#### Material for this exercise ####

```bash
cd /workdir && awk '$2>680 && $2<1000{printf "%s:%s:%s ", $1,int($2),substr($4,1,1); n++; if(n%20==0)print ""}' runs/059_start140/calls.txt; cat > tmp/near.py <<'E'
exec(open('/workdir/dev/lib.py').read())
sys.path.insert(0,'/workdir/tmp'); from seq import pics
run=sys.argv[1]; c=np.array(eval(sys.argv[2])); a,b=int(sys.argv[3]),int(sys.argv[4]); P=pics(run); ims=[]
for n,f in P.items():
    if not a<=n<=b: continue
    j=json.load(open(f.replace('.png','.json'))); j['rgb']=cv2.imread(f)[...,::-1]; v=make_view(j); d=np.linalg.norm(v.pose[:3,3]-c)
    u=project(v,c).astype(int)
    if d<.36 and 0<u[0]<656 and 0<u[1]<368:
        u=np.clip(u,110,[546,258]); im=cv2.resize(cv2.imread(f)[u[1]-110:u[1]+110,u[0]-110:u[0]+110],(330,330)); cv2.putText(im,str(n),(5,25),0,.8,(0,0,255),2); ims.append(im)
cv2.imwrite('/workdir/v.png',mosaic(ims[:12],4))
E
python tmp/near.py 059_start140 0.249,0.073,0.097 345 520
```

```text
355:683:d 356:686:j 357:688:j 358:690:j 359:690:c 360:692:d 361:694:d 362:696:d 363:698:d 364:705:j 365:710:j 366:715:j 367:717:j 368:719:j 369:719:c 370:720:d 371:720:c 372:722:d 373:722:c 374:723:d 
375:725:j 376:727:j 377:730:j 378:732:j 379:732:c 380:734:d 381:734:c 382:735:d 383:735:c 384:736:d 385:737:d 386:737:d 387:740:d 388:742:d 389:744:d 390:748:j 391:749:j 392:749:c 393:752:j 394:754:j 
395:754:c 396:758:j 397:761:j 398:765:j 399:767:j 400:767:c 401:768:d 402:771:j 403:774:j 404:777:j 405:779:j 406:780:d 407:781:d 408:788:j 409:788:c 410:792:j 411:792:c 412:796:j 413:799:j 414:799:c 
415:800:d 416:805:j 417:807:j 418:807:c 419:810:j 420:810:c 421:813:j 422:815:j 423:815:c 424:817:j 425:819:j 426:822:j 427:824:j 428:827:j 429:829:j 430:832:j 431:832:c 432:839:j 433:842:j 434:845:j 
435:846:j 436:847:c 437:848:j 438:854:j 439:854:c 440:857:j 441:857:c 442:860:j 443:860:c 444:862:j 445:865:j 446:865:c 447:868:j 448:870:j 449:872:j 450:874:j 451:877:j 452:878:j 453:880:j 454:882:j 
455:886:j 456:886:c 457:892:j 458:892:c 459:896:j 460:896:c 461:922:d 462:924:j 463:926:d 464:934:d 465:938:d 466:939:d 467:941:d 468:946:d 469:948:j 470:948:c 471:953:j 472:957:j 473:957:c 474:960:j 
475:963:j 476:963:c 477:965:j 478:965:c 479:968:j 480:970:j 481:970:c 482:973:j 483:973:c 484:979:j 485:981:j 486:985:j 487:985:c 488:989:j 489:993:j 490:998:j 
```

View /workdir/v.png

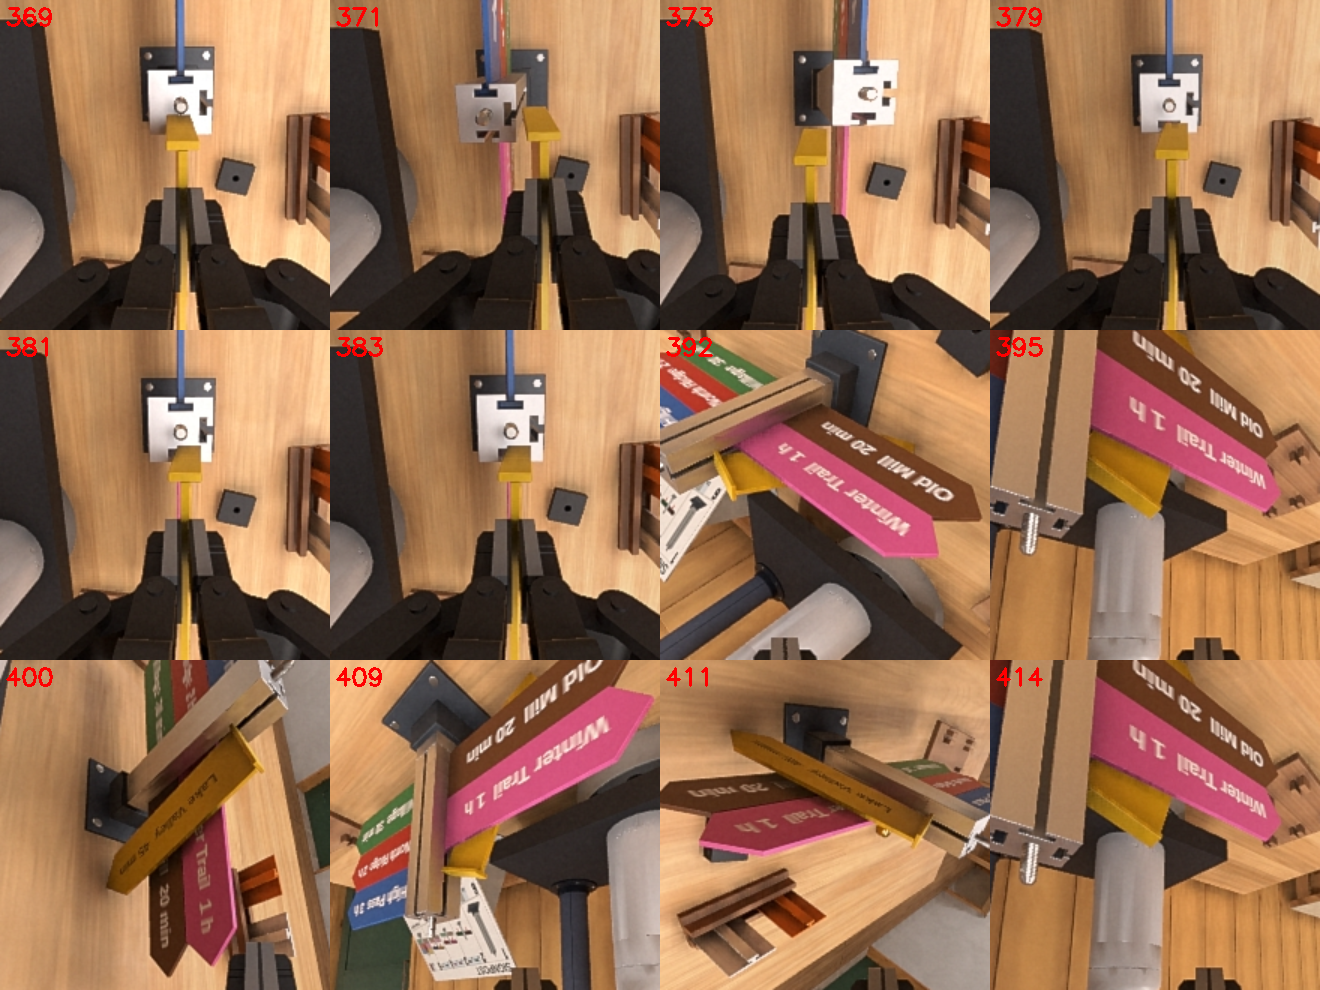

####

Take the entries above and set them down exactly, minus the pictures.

```bash
cd /workdir && awk '$2>680 && $2<1000{printf "%s:%s:%s ", $1,int($2),substr($4,1,1); n++; if(n%20==0)print ""}' runs/059_start140/calls.txt; cat > tmp/near.py <<'E'
exec(open('/workdir/dev/lib.py').read())
sys.path.insert(0,'/workdir/tmp'); from seq import pics
run=sys.argv[1]; c=np.array(eval(sys.argv[2])); a,b=int(sys.argv[3]),int(sys.argv[4]); P=pics(run); ims=[]
for n,f in P.items():
    if not a<=n<=b: continue
    j=json.load(open(f.replace('.png','.json'))); j['rgb']=cv2.imread(f)[...,::-1]; v=make_view(j); d=np.linalg.norm(v.pose[:3,3]-c)
    u=project(v,c).astype(int)
    if d<.36 and 0<u[0]<656 and 0<u[1]<368:
        u=np.clip(u,110,[546,258]); im=cv2.resize(cv2.imread(f)[u[1]-110:u[1]+110,u[0]-110:u[0]+110],(330,330)); cv2.putText(im,str(n),(5,25),0,.8,(0,0,255),2); ims.append(im)
cv2.imwrite('/workdir/v.png',mosaic(ims[:12],4))
E
python tmp/near.py 059_start140 0.249,0.073,0.097 345 520
```

```text
355:683:d 356:686:j 357:688:j 358:690:j 359:690:c 360:692:d 361:694:d 362:696:d 363:698:d 364:705:j 365:710:j 366:715:j 367:717:j 368:719:j 369:719:c 370:720:d 371:720:c 372:722:d 373:722:c 374:723:d 
375:725:j 376:727:j 377:730:j 378:732:j 379:732:c 380:734:d 381:734:c 382:735:d 383:735:c 384:736:d 385:737:d 386:737:d 387:740:d 388:742:d 389:744:d 390:748:j 391:749:j 392:749:c 393:752:j 394:754:j 
395:754:c 396:758:j 397:761:j 398:765:j 399:767:j 400:767:c 401:768:d 402:771:j 403:774:j 404:777:j 405:779:j 406:780:d 407:781:d 408:788:j 409:788:c 410:792:j 411:792:c 412:796:j 413:799:j 414:799:c 
415:800:d 416:805:j 417:807:j 418:807:c 419:810:j 420:810:c 421:813:j 422:815:j 423:815:c 424:817:j 425:819:j 426:822:j 427:824:j 428:827:j 429:829:j 430:832:j 431:832:c 432:839:j 433:842:j 434:845:j 
435:846:j 436:847:c 437:848:j 438:854:j 439:854:c 440:857:j 441:857:c 442:860:j 443:860:c 444:862:j 445:865:j 446:865:c 447:868:j 448:870:j 449:872:j 450:874:j 451:877:j 452:878:j 453:880:j 454:882:j 
455:886:j 456:886:c 457:892:j 458:892:c 459:896:j 460:896:c 461:922:d 462:924:j 463:926:d 464:934:d 465:938:d 466:939:d 467:941:d 468:946:d 469:948:j 470:948:c 471:953:j 472:957:j 473:957:c 474:960:j 
475:963:j 476:963:c 477:965:j 478:965:c 479:968:j 480:970:j 481:970:c 482:973:j 483:973:c 484:979:j 485:981:j 486:985:j 487:985:c 488:989:j 489:993:j 490:998:j 
```

View /workdir/v.png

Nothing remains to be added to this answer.